At ten centimeters, we were down to business. Whenever a contraction came over me, it was my cue to start pushing. When they stopped, I could stop. After each push, I asked Marcus and KS what they’d seen, what had just happened. “I can see the top of your baby’s head,” KS told me. I asked her if there was any hair, and she said yes, lots of it. I smiled at Marcus and said, “Told you so.”
KS then told me, “You can reach down and feel it.” And so I did. It was a beyond strange, to feel soft, thin, silky hair where normally there was, well, my vagina. I gently touched the top of my child’s head while she was still inside of me – touched her for the first time! – and it was soon afterward that KS called the nurse into the birthing room to tell her that in a few more pushes, the baby would be here.
The last pushes were difficult. Even with KS massaging my perineum and doing what she could to stretch me open even further, it was difficult. It hurt. It burned. I could feel her head stretching me open with every push and I SCREAMED with the pain. And finally, her head was out! I looked down and could see it between my legs. KS yelled at me “Push again! NOW!” and I looked up above me, into the mirror at myself and my child, and I pushed one last time. And then she was out.
I looked down again and there was a BABY in the water with me! KS placed her in my hands while she messed with her equipment. I stared at her, shocked, as if I’d forgotten exactly what this whole pregnancy and childbirth thing had been about. The water which had only moments before been clear was full of blood and there was a dark mass on the bottom of the tub that I later found out was the baby’s first stool – she’d passed it during her birth. Marcus got to cut the cord, which spattered blood all over my neck and shoulder, but I was too flabbergasted to care.
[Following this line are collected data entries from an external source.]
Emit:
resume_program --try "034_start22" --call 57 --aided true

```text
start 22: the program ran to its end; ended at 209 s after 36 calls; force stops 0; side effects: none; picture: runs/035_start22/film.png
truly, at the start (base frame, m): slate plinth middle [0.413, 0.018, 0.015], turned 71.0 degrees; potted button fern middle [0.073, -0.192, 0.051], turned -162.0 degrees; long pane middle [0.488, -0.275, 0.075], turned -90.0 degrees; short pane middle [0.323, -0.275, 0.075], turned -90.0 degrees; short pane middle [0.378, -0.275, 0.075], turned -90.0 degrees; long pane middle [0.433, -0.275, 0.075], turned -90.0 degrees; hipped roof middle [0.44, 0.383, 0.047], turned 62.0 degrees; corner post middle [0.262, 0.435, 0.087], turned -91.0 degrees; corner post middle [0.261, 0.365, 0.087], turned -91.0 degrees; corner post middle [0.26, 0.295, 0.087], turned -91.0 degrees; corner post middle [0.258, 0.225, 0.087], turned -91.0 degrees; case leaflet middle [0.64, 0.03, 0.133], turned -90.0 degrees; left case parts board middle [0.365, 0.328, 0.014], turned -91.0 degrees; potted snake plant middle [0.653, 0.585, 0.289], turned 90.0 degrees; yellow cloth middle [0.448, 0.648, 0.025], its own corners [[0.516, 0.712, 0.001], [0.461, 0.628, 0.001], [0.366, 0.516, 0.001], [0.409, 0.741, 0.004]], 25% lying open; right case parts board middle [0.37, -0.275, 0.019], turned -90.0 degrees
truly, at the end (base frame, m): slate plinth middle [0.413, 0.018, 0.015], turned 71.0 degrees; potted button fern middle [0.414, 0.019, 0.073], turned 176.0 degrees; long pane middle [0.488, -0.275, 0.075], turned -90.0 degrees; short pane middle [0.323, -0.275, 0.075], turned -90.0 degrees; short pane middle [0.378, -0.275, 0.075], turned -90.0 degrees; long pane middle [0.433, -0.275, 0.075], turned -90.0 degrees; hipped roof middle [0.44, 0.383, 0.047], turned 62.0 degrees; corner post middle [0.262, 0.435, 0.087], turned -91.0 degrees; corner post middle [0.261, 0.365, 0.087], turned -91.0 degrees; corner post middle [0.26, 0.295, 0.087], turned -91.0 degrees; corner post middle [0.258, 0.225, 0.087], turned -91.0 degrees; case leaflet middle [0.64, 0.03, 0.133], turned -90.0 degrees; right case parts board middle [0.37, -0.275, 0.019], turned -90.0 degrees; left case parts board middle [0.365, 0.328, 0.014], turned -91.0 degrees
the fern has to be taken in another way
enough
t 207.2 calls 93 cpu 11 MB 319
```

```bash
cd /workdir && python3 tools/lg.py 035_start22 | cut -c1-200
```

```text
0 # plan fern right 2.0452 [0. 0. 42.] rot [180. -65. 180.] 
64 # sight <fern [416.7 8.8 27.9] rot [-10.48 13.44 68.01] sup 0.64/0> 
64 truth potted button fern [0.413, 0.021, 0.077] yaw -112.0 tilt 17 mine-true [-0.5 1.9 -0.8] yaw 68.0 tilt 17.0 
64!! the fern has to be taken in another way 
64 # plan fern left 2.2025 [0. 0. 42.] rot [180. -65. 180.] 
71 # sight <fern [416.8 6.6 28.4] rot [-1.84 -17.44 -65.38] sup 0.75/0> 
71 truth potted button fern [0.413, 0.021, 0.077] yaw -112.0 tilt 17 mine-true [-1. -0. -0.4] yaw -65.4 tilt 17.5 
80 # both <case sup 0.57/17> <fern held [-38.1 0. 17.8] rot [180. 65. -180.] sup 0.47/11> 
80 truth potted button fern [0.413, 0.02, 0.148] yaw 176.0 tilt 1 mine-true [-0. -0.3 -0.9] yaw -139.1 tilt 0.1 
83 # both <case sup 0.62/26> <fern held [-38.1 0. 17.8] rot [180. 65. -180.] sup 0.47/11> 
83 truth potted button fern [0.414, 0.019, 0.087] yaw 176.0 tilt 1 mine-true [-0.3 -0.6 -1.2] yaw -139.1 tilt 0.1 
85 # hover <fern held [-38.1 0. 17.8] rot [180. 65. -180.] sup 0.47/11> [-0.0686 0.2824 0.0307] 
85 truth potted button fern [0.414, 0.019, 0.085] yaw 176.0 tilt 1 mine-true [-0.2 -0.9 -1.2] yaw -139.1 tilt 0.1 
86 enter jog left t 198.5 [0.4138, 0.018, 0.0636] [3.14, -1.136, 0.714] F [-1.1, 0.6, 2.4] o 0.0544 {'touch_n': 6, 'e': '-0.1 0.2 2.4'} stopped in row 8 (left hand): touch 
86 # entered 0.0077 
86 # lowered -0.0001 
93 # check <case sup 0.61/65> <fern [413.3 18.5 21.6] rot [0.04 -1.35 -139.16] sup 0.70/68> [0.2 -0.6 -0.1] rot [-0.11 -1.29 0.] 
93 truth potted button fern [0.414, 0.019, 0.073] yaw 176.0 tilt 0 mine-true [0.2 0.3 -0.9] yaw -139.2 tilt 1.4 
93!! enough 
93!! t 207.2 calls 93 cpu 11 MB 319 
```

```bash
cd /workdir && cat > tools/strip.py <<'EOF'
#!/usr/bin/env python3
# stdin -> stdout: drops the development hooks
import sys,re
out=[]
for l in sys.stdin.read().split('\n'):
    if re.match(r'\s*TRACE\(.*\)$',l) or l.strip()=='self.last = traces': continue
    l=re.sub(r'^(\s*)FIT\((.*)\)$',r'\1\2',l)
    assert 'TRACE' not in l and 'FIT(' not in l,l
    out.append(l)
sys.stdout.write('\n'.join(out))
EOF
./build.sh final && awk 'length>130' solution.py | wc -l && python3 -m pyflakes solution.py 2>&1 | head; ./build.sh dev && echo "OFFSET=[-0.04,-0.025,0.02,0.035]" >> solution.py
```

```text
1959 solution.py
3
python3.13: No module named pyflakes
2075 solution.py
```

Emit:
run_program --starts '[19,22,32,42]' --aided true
Just minutes later, Eve was whisked away by the nurse and Marcus went with her. Her Apgar scores at one and five minutes were both 9 – almost perfect! She screamed like a banshee while the nurses weighed her and did whatever else they had to do, but she calmed down when she heard Marcus’ voice. KS helped me out of the tub and back to the bed, where she helped me deliver the placenta. I asked to see it, and got to feel the amniotic sack and poke at my placenta, which basically just felt like a big hunk of raw liver. KS then stitched me up; birthing Eve had resulted in a second-degree tear through my perineum that reached almost to my asshole. I was grateful, then, that I had forgone an episiotomy, which would have cut through my perineal muscle instead of just my skin.
Eve Marie was born underwater on August 17th at 1:47am, almost 24 hours after my water broke. With my husband’s support, I was able to have the birth that I have always wanted. Now that I’ve done it once, and know what I can expect out of the experience, I feel certain that I can do it again. One of my anxieties over the past nine months has been worrying over whether or not my birth experience would end up traumatic or even just not something I would be happy with. I feel really goddamn lucky to be able to say that the entire experience, and the end result (who is currently in her father’s arms, crying for my milk), is absolutely, undeniably, unbelievably perfect.